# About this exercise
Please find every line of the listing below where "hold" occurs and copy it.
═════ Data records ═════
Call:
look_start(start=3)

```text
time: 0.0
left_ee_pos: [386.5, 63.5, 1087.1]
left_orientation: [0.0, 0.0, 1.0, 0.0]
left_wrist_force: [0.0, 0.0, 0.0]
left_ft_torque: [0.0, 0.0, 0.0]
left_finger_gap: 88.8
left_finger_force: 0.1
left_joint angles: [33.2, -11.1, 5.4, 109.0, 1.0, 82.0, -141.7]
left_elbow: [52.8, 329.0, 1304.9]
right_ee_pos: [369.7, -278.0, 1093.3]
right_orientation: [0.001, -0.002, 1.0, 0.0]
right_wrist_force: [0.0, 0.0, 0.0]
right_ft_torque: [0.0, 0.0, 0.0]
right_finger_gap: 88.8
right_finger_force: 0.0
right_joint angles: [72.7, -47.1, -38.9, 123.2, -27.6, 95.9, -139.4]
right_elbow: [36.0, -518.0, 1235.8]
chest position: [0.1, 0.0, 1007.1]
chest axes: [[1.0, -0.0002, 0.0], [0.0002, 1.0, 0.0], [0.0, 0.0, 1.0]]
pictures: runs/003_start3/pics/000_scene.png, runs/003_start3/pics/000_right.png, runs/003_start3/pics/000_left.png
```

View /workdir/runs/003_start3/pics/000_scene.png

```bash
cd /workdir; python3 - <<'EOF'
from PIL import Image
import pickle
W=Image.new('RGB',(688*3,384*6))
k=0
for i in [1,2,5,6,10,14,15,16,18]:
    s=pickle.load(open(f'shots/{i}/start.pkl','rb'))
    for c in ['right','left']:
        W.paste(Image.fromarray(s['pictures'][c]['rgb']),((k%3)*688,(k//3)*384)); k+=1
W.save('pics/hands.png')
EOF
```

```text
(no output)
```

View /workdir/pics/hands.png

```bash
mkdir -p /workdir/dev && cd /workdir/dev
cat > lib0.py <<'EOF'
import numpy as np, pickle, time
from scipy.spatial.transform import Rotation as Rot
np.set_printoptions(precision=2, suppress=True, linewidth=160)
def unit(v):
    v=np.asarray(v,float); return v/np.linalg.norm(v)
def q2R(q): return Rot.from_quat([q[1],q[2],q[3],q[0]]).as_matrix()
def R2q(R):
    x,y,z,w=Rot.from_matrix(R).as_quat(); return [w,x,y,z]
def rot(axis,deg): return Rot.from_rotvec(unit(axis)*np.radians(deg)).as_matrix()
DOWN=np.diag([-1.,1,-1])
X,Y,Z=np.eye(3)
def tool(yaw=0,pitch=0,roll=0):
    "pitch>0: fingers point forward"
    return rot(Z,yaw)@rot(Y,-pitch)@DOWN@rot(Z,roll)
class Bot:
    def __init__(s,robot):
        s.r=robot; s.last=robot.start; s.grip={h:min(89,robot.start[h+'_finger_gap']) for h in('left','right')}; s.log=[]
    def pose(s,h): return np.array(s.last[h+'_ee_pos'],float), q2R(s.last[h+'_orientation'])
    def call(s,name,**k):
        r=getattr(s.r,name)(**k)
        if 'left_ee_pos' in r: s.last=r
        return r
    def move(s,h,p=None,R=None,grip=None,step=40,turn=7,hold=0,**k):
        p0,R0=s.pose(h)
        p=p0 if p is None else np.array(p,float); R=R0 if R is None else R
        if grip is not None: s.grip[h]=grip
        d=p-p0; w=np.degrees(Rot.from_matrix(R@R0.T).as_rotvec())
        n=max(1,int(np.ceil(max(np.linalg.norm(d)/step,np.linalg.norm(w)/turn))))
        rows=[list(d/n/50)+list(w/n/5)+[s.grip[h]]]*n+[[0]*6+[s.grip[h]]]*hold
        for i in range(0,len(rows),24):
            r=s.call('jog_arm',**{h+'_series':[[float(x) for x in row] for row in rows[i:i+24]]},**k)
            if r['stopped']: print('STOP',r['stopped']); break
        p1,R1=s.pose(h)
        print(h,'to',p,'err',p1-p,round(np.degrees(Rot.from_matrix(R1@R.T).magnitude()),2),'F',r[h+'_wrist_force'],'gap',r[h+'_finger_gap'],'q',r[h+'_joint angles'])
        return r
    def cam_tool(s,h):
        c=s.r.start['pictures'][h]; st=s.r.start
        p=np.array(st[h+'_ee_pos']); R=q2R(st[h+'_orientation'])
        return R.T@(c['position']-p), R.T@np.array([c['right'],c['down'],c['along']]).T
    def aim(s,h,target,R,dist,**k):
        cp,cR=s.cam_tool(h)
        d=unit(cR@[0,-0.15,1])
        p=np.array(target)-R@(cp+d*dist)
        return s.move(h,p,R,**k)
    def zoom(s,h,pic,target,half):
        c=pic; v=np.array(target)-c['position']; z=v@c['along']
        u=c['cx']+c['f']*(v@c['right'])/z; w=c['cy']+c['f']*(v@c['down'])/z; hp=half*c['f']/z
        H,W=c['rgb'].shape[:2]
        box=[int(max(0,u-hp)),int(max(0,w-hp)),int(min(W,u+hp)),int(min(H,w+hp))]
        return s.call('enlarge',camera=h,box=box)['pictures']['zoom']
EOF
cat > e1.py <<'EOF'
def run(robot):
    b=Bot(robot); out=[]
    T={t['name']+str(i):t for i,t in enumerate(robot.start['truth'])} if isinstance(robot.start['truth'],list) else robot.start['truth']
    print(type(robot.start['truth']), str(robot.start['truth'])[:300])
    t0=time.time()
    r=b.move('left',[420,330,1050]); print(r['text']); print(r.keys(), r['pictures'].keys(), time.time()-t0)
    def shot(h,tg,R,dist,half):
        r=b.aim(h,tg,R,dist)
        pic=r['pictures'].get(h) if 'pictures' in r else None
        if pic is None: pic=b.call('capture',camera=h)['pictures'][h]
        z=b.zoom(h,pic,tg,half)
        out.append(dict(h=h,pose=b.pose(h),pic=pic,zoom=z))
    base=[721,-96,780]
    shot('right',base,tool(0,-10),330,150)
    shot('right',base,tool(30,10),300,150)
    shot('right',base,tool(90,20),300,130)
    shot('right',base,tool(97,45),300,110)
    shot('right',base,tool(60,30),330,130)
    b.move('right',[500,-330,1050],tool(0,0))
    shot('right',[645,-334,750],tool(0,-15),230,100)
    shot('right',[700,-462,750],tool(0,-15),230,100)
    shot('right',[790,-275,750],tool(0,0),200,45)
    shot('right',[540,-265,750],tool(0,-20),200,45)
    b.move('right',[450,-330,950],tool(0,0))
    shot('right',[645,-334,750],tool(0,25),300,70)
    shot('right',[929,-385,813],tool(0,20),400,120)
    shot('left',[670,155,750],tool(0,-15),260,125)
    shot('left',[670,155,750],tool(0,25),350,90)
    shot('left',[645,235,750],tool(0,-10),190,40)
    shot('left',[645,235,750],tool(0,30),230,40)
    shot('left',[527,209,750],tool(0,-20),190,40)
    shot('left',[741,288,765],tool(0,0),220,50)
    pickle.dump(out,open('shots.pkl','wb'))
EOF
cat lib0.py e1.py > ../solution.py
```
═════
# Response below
    def move(s,h,p=None,R=None,grip=None,step=40,turn=7,hold=0,**k):
        rows=[list(d/n/50)+list(w/n/5)+[s.grip[h]]]*n+[[0]*6+[s.grip[h]]]*hold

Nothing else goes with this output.